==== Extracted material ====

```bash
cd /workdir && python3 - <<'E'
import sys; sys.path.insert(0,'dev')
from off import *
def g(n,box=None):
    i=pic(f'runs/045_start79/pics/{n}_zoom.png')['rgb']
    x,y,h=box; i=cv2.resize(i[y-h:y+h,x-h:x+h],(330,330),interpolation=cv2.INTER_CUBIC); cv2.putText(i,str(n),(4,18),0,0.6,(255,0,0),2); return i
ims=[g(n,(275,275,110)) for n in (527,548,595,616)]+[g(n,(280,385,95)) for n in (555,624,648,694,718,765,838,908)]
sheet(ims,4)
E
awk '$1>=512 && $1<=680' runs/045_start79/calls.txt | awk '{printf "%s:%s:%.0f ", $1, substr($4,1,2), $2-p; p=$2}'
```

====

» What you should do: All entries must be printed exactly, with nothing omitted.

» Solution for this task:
```bash
cd /workdir && python3 - <<'E'
import sys; sys.path.insert(0,'dev')
from off import *
def g(n,box=None):
    i=pic(f'runs/045_start79/pics/{n}_zoom.png')['rgb']
    x,y,h=box; i=cv2.resize(i[y-h:y+h,x-h:x+h],(330,330),interpolation=cv2.INTER_CUBIC); cv2.putText(i,str(n),(4,18),0,0.6,(255,0,0),2); return i
ims=[g(n,(275,275,110)) for n in (527,548,595,616)]+[g(n,(280,385,95)) for n in (555,624,648,694,718,765,838,908)]
sheet(ims,4)
E
awk '$1>=512 && $1<=680' runs/045_start79/calls.txt | awk '{printf "%s:%s:%.0f ", $1, substr($4,1,2), $2-p; p=$2}'
```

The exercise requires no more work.